12 März 2018

{rezension} Die Carter-Akten - Mercenary

Autor: Felix A. Münter // Verlag: Papierverzierer Verlag // Einband: ebook 
 Seiten: 164 // ISBN: 9783959626033 // Erschienen: 06.2017

Reihe: Die Carter-Akten
(1) Mercenary (2) Hunter (3) Hijacker (4) Bloodhound (?)...

Meine Wertung: 

Vielen Dank an den Papierverzierer Verlag für das Rezensionsexemplar!



Klappentext

Carter ist käuflich. Der Söldner ist bereits seit Jahren tätig und weiß, dass man nicht zu viele Fragen stellt – vorausgesetzt der Preis stimmt. Sein neuster Kontrakt bringt ihn nach New York, wo ein wohlhabender Klient auf die Dienste des Profis angewiesen ist. Der Auftrag scheint keineswegs außergewöhnlich zu sein, er ist einer von vielen. Doch bald schon merkt Carter, dass es um mehr geht als um die Aufklärung eines Bankraubs, der laut Aussage des Auftraggebers für die Polizei eine Nummer zu groß sei. Und tatsächlich erfährt der Söldner kurze Zeit später, was es bedeutet, einer wirklich heißen Spur zu folgen. Carter jagt der Fährte kreuz und quer durch New York, gerät an Gangs, die Mafia und an noch gefährlichere Typen. Der Profi verfängt sich in einem Netz aus Unwahrheiten, Lügen und der Gier skrupelloser Menschen. Er geht an seine Grenzen, setzt sein eigenes Leben aufs Spiel – und muss sich am Ende der Frage stellen, ob Moral wirklich käuflich ist.


Meine Meinung


"Das, was meinen Kontostand füllt, ist richtig." Das ist Carters Grundsatz und macht es ihm ziemlich leicht, zu entscheiden, ob er einen Auftrag annimmt oder nicht. Und das macht ihn bei mir nicht grad sympathisch, aber muss ein Protagonist das sein, um mich zu überzeugen? Nein, er muss authenthisch sein. Und das ist Carter. Er tut, was getan werden muss, und schert sich nicht um Moral. Er ist kalt und effizient.

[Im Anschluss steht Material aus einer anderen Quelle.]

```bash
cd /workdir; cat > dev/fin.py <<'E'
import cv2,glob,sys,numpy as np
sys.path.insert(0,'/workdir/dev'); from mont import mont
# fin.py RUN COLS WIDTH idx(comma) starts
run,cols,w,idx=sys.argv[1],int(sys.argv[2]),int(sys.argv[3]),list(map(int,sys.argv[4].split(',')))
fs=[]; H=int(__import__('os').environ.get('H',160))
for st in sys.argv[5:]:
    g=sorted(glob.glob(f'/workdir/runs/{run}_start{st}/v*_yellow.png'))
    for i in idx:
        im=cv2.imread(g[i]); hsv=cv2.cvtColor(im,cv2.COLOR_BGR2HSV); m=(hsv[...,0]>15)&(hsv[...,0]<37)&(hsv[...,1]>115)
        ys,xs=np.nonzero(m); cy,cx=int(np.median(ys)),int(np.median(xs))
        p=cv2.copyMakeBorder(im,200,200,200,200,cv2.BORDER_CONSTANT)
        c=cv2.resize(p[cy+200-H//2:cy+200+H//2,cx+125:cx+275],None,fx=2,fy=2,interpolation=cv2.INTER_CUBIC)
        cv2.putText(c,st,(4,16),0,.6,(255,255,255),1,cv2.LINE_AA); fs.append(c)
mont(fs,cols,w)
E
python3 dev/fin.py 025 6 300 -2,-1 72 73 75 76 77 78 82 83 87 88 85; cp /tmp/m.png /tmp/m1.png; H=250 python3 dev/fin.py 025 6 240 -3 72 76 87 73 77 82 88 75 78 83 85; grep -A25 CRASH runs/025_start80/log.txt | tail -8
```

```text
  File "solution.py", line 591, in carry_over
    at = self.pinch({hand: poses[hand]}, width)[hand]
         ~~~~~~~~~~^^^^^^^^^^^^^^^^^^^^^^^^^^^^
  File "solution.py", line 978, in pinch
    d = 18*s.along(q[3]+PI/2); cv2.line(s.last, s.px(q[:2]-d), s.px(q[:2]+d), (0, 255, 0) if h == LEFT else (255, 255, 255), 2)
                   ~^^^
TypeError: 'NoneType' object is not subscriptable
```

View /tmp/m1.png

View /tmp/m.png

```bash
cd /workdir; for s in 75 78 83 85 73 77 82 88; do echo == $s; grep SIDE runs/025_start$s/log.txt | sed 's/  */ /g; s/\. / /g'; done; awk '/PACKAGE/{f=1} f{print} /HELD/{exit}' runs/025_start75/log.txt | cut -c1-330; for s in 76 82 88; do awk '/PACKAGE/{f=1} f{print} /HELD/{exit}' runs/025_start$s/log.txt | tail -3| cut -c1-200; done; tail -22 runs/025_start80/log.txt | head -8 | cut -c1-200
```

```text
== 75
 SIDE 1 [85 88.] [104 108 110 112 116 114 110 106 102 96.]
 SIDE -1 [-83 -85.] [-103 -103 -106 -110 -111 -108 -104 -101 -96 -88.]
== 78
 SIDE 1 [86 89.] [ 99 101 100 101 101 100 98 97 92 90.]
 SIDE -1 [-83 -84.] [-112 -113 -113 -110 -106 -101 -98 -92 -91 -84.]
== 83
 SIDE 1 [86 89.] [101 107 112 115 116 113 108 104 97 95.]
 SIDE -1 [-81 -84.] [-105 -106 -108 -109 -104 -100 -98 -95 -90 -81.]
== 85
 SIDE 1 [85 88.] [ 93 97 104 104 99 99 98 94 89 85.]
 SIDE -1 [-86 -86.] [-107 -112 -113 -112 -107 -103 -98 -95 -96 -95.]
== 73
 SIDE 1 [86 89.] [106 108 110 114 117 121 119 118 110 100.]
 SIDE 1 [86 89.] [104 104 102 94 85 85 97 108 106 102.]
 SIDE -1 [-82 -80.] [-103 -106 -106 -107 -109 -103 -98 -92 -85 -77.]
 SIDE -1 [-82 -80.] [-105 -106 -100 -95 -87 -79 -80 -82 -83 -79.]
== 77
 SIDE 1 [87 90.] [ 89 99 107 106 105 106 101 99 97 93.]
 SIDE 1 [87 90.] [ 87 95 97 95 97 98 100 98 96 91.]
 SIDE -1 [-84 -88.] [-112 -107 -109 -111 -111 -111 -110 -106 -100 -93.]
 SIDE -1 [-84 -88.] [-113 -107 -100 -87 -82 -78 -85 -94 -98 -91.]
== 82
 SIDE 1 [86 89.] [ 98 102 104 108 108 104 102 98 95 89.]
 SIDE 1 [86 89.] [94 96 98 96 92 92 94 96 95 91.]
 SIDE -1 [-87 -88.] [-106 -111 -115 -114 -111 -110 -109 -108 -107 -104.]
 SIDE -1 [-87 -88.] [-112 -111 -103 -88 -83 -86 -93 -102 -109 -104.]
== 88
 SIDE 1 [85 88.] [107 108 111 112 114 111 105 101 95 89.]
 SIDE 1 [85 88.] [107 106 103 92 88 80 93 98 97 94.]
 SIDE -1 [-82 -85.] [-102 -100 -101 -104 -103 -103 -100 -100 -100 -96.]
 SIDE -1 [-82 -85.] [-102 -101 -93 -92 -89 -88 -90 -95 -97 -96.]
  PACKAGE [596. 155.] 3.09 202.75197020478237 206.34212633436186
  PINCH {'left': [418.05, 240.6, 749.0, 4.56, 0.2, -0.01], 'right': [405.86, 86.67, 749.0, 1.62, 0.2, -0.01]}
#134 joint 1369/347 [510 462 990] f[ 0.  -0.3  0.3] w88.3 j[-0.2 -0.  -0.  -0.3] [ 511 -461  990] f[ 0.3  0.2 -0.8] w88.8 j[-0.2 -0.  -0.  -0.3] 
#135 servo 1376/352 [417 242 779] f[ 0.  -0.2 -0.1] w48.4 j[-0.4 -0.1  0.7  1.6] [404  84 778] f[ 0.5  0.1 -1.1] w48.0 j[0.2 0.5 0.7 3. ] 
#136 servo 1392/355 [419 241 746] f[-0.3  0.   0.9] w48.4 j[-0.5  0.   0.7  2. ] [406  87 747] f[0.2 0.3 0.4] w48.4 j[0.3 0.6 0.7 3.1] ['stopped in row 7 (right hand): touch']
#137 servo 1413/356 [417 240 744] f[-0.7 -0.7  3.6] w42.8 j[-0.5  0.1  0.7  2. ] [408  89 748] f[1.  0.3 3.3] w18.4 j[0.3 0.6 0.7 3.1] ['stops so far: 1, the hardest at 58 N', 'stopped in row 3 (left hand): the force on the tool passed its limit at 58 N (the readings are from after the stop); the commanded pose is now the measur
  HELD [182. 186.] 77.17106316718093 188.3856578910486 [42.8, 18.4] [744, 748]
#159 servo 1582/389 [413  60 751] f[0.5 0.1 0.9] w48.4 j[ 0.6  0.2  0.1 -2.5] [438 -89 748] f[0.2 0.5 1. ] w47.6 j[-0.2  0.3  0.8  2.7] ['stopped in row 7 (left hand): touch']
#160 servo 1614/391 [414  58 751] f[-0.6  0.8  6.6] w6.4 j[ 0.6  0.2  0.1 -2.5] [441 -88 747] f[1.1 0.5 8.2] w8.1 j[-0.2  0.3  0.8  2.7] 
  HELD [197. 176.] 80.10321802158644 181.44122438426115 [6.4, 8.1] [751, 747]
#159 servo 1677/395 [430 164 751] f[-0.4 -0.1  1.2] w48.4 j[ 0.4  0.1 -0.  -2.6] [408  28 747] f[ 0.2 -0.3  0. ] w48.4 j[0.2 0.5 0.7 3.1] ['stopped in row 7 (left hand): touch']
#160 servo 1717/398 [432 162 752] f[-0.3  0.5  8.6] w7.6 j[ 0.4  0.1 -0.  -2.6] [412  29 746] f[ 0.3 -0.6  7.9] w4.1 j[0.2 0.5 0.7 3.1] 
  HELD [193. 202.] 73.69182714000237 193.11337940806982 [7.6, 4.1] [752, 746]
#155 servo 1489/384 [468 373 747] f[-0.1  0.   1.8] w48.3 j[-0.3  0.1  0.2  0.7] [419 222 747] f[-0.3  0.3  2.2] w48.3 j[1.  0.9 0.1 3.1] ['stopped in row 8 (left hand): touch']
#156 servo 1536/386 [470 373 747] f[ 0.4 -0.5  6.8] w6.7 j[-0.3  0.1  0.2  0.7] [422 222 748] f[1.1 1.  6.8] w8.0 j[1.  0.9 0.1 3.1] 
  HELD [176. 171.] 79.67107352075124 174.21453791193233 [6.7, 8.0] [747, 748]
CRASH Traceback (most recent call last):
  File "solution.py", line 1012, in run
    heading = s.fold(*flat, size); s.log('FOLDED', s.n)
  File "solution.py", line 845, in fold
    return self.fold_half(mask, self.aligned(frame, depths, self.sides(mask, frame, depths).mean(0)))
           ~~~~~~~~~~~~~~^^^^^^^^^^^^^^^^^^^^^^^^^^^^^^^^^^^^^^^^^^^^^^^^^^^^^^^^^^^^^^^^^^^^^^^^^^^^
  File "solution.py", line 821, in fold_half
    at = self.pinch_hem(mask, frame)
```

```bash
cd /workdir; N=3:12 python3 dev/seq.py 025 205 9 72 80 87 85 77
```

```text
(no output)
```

Und das muss er bei seinem neuesten Auftrag, der ihn quer durch New York führt, auch sein. Auf der Suche nach dem Besitz seines verschwiegenen Auftraggebers sammelt Carter hauptsächlich Informationen, die ihn von einer Gruppe zur nächsten führt. Und nicht alle sind kooperativ, sodass Carters Fähigkeiten immer wieder zum Einsatz kommen müssen. Über Carter selbst erfährt man nur das nötigste. Vielleicht ist die Reihe darauf angelegt, dass man Stück für Stück seinen Charakter aufdeckt, vielleicht aber auch nicht. Ich weiß es nicht. Aber hier im ersten Band bleibt er oberflächlich.

Die Handlung ist aus der Ich-Perspektive von Carter geschrieben und liest sich irgendwie wie ein Bericht gespickt mit den Gedanken von Carter. Es folgt einzig einem roten Faden ohne Auschweifungen und Ausschmückungen. Irgendwie passt es zu Carters Charakter. Allerdings fesselte es mich dadurch nicht so wie andere Thriller. Es ist für meinen Geschmack zu gradlinig. Die große Wendung kommt erst am Ende. Es packte mich nicht, lies mich nicht mitfiebern. Ich machte mir zwar Gedanken, was der verschwundene Besitz wirklich ist. Warum darum so ein Geheimnis gemacht wurde und wer dahinter her ist, aber bis zur Auflösung blieb ich selber genauso ahnungslos wie Carter.


Fazit


Der Protagonist ist authentisch und der Schreibstil passt zu dessen Charakter. Klar, direkt, ohne Ausschmückungen. Die Handlung folgt einem roten Faden und ich als Leser wollte wissen, was sich in der gesuchten Kiste befindet. Allerdings fieberte ich nicht mir Carter mit und hätte mir mehr Spannungspunkte gewünscht.